誘拐騒動その後
騒動後、ある日の川辺にて。小太郎と篝は話し合っていた。
とある川辺にてーー
篝と小太郎はゴザを敷いて座っていた。
「……て言うわけで、俺は一切の責任は負わなくていいことになったんだ」
「へぇ〜、それであの壬生狼……じゃない、永倉はどうなったんだ」
「……今回は、兄さん単独で動いたし、一般人(虎之助)を危険にさらしたことで当分の間、蟄居を命じられました……」
「そっか……」
小太郎は作った握り飯を竹かごに詰めて持ってきていた。
「小太郎、こんなこと言いたくねぇけど……あの時、お前が永倉に運ばれている時、まじで心配した。お前が死ぬんじゃないかと……」
篝は小太郎が用意した握り飯を食い、茶を飲む。
小太郎が用意した握り飯は篝がほぼ食っていて籠の中の握り飯はもう半分しか残っていなかった。

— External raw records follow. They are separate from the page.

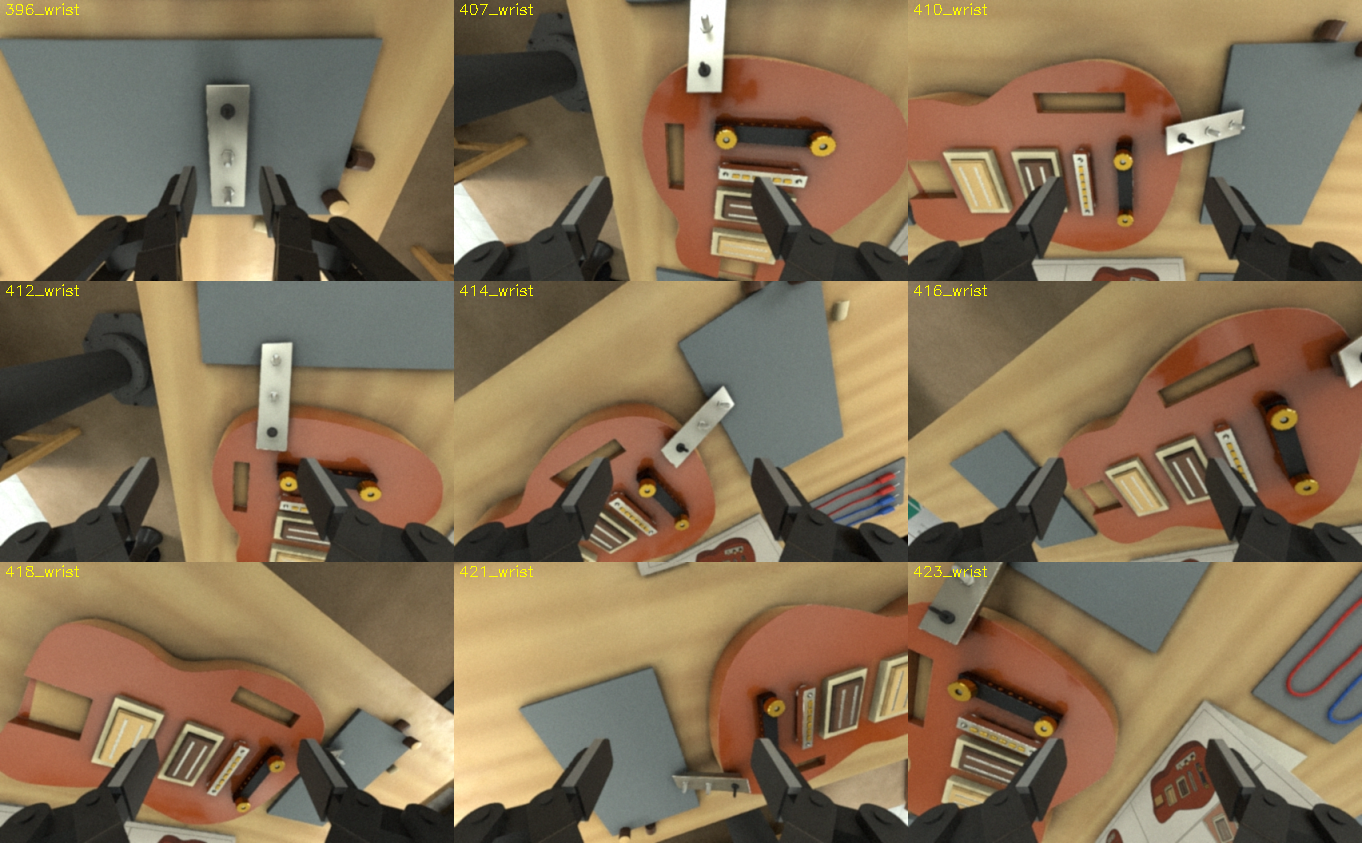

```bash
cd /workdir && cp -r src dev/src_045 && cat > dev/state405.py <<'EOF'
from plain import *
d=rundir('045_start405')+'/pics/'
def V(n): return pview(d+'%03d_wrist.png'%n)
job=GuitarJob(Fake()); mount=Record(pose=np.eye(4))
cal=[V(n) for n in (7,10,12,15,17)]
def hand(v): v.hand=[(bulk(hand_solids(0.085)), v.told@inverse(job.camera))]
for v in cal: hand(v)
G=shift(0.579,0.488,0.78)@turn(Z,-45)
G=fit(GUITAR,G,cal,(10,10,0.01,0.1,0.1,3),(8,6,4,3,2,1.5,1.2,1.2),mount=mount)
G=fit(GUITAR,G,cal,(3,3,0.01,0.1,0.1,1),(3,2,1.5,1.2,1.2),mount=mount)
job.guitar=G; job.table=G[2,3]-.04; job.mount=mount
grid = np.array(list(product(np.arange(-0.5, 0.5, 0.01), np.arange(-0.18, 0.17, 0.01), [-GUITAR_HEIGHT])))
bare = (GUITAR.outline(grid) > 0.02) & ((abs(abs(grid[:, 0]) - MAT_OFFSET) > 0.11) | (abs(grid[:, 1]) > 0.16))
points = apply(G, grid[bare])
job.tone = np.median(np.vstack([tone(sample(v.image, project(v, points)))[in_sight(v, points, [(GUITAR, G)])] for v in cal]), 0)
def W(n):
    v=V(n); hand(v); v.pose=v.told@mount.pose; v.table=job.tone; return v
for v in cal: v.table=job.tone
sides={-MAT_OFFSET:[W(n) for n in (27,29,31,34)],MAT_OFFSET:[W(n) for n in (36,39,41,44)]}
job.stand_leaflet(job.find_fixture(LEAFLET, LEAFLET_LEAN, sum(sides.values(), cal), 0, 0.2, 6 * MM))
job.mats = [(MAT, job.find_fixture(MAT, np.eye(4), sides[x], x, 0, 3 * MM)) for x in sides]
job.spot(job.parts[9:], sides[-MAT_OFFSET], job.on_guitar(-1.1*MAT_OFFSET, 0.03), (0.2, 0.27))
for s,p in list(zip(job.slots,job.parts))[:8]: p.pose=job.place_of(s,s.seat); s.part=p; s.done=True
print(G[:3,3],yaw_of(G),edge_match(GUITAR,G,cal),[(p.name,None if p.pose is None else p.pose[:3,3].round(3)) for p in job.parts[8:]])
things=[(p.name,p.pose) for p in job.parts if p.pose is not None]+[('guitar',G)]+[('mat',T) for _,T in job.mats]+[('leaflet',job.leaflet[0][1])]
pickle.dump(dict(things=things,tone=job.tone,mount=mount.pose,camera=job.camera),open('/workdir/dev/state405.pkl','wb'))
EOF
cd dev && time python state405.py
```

「でもあの時の永倉の表情を見て……思っちまったんだ。『あ、こいつに小太郎を任せとけばなんとかなる』って……」
それを聞いて、小太郎は顔を挙げた。
「……篝、兄さんどんな顔してた?」
「すげえ怖い顔だった」
「ふふふ、珍しいね。篝がそんなこと言うなんて」
(そっか……兄さん、そんな顔して助けてくれたんだ)
不謹慎だとはわかっているが、小太郎の頬が若干緩む。
「虎之助さんに聞いたんだけど、篝も助けに来てくれたんだね。ありがとう」
篝は小太郎の作ったたくあんを食べながら言う。
「あ?そんなの当たり前だろ?私の命は小太郎に助けられたようなもんなんだ。恩返しができてよかったよ、それにたくさん人が斬れたしな」
「ここにいたんですか山猫」
音もなく、気配もなくその男ーー沖田は篝の背後に立っていた。
「沖田さん……」
(そういえば沖田さんも助けに来てくれたんだった)
「沖田さんも、ありがとうございます」
小太郎はゴザの上で姿勢を正し、礼をする。
「……いいですよ礼なんて。それにたくさん人が斬れたし。僕にとってもよかった」
「沖田さんはお咎めなしだったんですか?」
「……ありましたよ。近藤先生の拳骨です」
小太郎のその言葉を聞いて篝は吹き出した。
「はっはっは!ザマァねえな!」
「山猫あなたもですよ。これから容保公のお達しがあるはずです」
「えっ」
「え……」
篝の最後の握り飯を掴んだ手が止まり、小太郎は困惑した。
近藤先生の拳骨(笑)近藤先生には素直な沖田が好きです。